Anna Lucia Valvo, ordinario di diritto dell’Unione Europea, ha pubblicato una nota al Decreto singolare con cui la Segreteria di Stato ha ordinato a Enzo Bianchi e ai suoi fratelli di lasciare Bose. Intervistata da Silere non possum, ha riferito:
Nella nota Lei parla della Santa Sede quale osservatore permanente presso il Consiglio d’Europa e della necessità, da parte degli Stati, di condividere la “linea politica” dell’organo europeo. Lei ritiene che questo decreto violi l’articolo 6 della Convenzione EDU?
Com’è noto, la Santa Sede (in realtà, lo Stato Città del Vaticano) ha lo status di osservatore presso il Consiglio d’Europa. La Risoluzione del Consiglio d’Europa relativa al detto status, prevede espressamente che “Lo status d’osservatore presso l’Organizzazione può essere accordato […] ad ogni Stato che desidera cooperare con il Consiglio d’Europa e che è disposto ad accettare i principi della democrazia e della preminenza del diritto ed il principio secondo il quale ogni persona posta sotto la sua giurisdizione deve godere dei diritti dell’uomo e delle libertà fondamentali”. Presupposto essenziale del detto status è dunque la condivisione e accettazione di quei principi di democrazia e di tutela dei diritti e delle libertà fondamentali che costituiscono la stessa ragion d’essere di questa importante organizzazione internazionale e sotto tale specifico profilo, certamente il Decreto in questione viola sotto vari punti di vista non solo l’art. 6, ma anche altri articoli della Convenzione di Roma del 4 novembre 1950.
Il Santo Padre Giovanni Paolo II nella Sua enciclica Redemptor Hominis diceva:“Gesù Cristo va incontro all’uomo di ogni epoca, anche della nostra epoca, con le stesse parole: «Conoscerete la verità, e la verità vi farà liberi». Queste parole racchiudono una fondamentale esigenza ed insieme un ammonimento: l’esigenza di un rapporto onesto nei riguardi della verità, come condizione di un’autentica libertà.” Questa triste vicenda mette i riflettori sulla trasparenza e l’amore per la Verità da parte della Santa Sede. Secondo Lei come è possibile che la Chiesa Cattolica, la quale dovrebbe avere a cuore l’essere umano, non garantisca quelle garanzie fondamentali del giusto processo?

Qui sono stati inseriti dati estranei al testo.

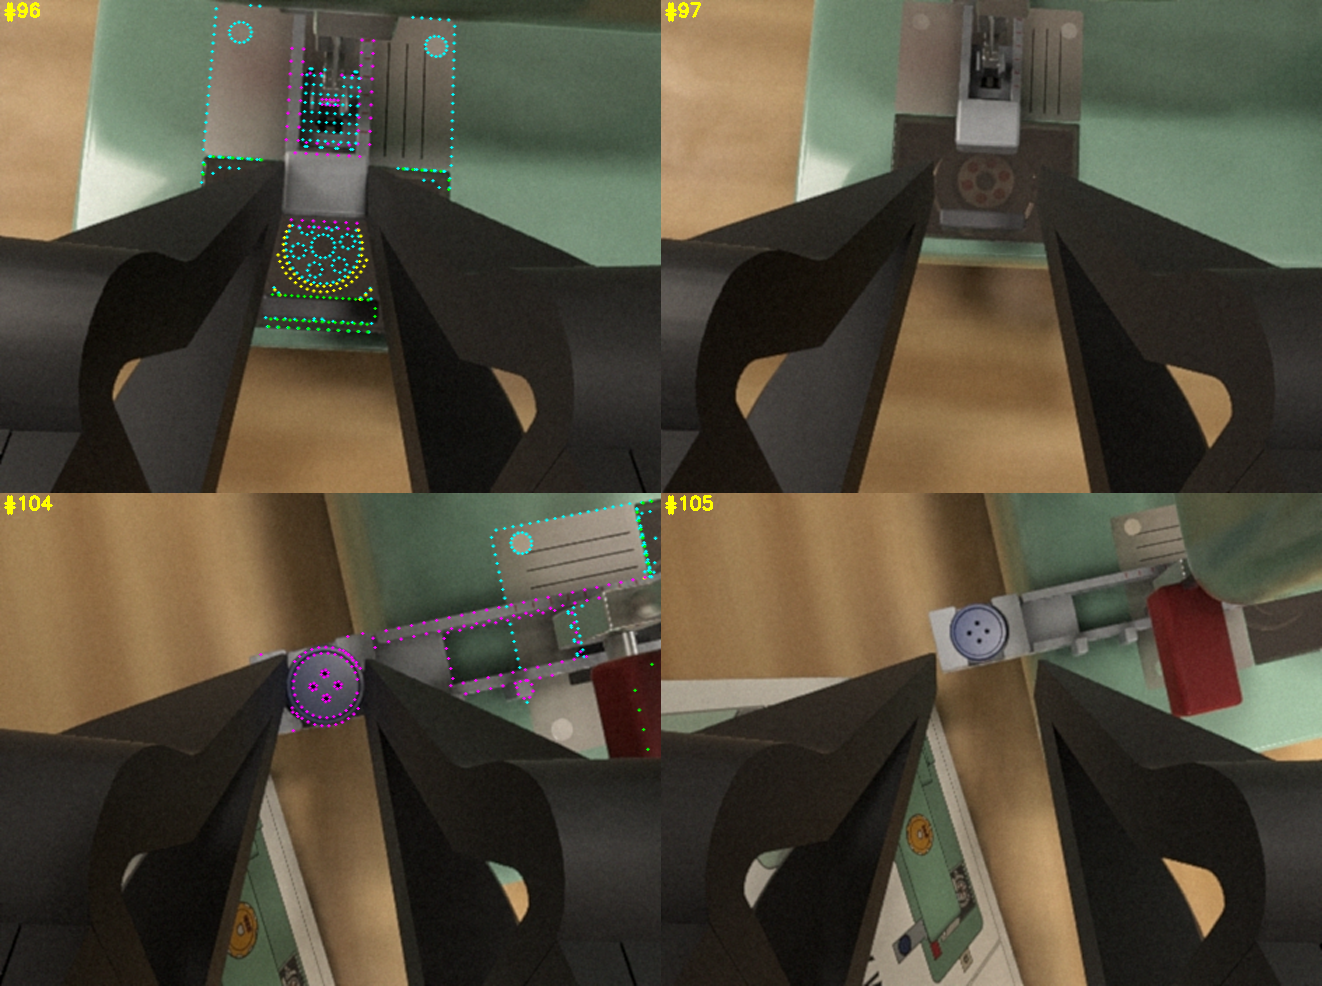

In realtà, anche gli Stati membri del Consiglio d’Europa violano le garanzie fondamentali del giusto processo. Come dire, non basta esser Stato parte (o osservatore che dir si voglia) di una OI e di una Convenzione internazionale per garantire il rispetto delle garanzie del giusto processo.
La giurisprudenza della Corte EDU è molto vasta in riferimento al giusto processo, secondo Lei, oltre Tevere è venuta meno quella divisione dei poteri che è garanzia dell’articolo 6?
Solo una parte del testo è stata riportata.